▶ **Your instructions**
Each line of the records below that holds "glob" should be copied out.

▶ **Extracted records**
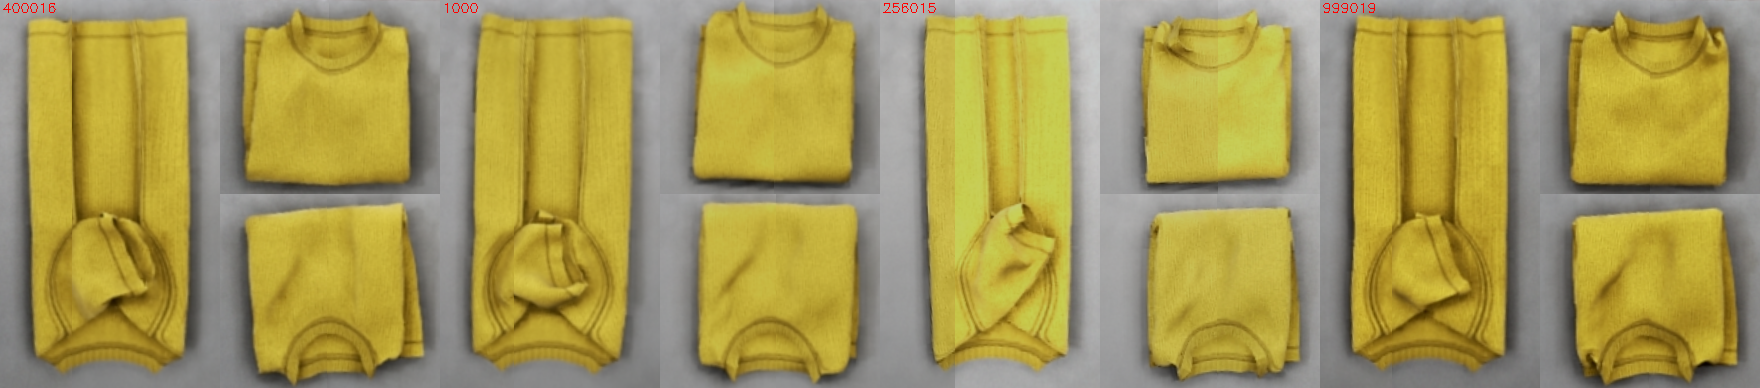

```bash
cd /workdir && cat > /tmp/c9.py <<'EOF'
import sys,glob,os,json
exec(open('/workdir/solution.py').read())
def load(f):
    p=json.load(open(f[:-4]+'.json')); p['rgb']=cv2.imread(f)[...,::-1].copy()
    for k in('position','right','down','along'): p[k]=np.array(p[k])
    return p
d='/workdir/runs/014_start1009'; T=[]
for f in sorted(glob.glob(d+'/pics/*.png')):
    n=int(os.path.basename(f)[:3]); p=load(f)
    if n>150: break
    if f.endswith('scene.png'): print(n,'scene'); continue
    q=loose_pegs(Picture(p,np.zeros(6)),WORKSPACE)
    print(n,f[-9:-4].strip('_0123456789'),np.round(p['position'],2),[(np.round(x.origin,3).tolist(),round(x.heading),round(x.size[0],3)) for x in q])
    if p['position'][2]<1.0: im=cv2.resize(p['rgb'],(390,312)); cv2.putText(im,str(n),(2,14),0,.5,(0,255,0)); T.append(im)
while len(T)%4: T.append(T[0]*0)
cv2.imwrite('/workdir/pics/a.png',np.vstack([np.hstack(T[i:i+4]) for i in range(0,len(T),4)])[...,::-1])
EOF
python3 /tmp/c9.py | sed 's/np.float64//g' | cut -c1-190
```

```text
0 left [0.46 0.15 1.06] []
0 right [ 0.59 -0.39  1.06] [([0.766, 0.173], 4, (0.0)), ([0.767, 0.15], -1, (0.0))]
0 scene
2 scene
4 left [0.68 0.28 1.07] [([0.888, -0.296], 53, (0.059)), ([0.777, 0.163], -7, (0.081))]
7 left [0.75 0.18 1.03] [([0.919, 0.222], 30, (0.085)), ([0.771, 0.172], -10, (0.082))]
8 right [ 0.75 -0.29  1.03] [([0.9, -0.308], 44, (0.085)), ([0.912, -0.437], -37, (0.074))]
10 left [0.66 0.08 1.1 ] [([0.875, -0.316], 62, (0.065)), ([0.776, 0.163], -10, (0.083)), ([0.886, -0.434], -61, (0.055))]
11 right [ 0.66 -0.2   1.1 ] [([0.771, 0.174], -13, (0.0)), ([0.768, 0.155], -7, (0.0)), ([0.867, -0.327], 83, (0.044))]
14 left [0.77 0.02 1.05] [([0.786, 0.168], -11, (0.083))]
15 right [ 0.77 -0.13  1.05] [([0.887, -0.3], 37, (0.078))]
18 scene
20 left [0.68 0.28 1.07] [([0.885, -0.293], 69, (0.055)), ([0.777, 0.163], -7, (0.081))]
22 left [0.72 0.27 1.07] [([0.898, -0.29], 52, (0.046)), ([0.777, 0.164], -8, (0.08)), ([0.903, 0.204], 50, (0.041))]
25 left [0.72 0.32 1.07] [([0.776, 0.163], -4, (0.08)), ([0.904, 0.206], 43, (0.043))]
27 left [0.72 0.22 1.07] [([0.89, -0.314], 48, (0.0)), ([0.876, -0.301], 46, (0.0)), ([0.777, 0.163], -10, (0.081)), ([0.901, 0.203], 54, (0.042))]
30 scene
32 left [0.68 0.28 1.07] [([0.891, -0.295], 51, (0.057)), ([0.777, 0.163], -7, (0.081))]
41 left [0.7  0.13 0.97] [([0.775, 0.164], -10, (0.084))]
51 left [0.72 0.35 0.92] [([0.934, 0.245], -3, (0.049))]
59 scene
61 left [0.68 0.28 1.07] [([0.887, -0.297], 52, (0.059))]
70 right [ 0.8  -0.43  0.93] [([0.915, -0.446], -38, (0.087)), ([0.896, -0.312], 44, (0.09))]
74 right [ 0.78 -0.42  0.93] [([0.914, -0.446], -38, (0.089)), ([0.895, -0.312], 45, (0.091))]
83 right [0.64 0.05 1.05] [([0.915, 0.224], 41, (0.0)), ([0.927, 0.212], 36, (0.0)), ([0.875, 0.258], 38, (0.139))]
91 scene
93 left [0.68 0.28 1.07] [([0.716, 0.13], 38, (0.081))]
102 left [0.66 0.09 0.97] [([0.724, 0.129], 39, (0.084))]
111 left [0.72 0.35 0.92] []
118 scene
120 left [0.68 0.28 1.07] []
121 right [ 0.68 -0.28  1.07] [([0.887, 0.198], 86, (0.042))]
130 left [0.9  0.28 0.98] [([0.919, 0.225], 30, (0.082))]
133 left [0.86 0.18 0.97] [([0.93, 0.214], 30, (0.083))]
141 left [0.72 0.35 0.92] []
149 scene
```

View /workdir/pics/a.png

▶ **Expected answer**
import sys,glob,os,json
for f in sorted(glob.glob(d+'/pics/*.png')):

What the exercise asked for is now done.